Tension Band Principle and Its Applications

Tension band principle was given by Pauwel. Tension band converts tensile forces to compression forces on the convex side of an eccentrically loaded bone. This is accomplished by placing a tension band (bone plate or wire loops) across the fracture on the tension (or convex) side of the bone to convert tension forces into compressive forces.

A tension band can produce compression statically or dynamically. If a tension band produces fairly constant force at the fracture site during motion, such as at the medial malleolus, it is called a static tension band. Conversely, if the compression increases with motion, such as in the patella with knee flexion, the tension band is called dynamic.

Clinical Application of Tension Band Principle

Tension band principle is utilized in the application of plate fixation and tension band wiring.

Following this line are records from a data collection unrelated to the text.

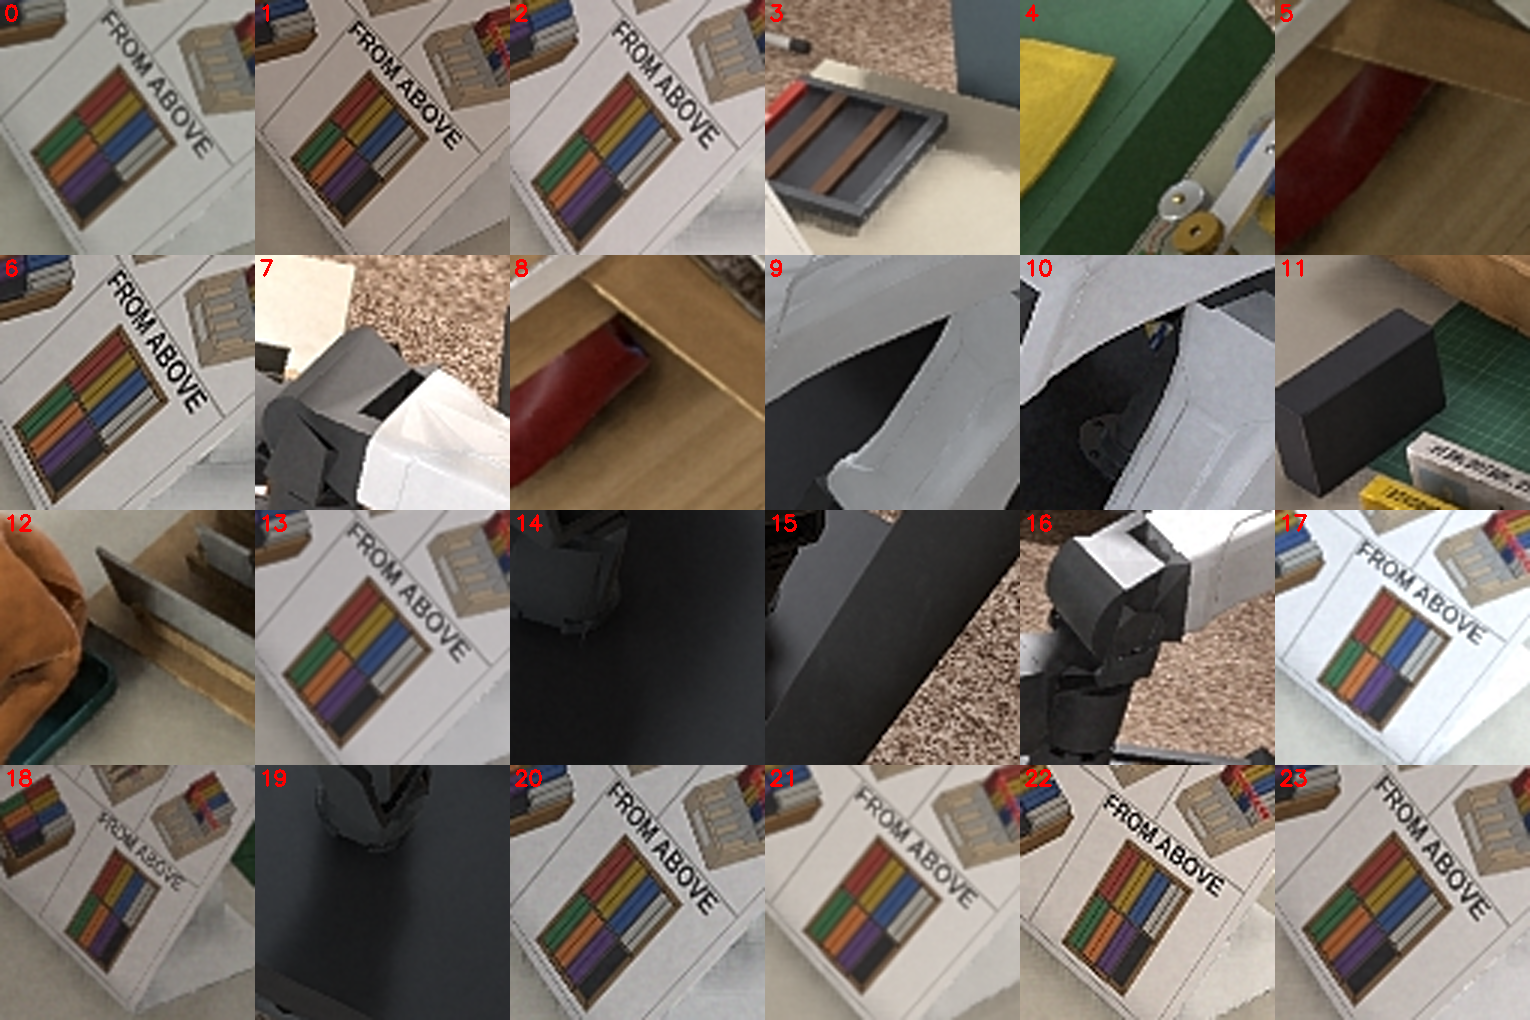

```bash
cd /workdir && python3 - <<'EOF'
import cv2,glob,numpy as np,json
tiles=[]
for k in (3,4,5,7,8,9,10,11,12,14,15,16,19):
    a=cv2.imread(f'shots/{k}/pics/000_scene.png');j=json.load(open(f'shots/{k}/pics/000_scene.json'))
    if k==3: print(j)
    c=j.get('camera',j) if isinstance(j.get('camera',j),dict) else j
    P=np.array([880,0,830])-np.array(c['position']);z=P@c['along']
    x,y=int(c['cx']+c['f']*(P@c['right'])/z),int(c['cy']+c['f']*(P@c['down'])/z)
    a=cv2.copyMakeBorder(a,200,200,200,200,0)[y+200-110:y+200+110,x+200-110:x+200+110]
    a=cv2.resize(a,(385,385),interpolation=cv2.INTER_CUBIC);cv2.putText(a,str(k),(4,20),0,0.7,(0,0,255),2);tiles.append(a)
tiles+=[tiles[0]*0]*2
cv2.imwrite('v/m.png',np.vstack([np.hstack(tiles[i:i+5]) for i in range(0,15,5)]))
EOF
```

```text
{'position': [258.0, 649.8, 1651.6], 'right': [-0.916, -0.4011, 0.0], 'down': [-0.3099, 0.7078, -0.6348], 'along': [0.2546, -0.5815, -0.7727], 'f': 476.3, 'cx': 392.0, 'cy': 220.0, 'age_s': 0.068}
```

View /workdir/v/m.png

The aim of fixation by the implant is the sound union of the fracture fragments. For this to achieve, the implants need to be fixed on the bone so that an optimal milieu for fracture healing is created.

a curved bone has a compressive or convex surface and a tensile or concave surface.

A bone has a compressive surface where the compressive force acts along the long axis of a bone so as to compress the bone material when the bone is loaded.

The concave surface of the bone is the compressive surface.

A force that pulls apart both the axial ends is an example of tensile force. For tensile force to result in fracture, one end of a bone must be in a fixed position while the other end is forced away from the fixed end.

If the plate is applied to the compression or concave side of the bone, the compression forces over the period would cause bending, fatigue, and failure of the implant.

Therefore the implant must be applied to the tension side of the bone.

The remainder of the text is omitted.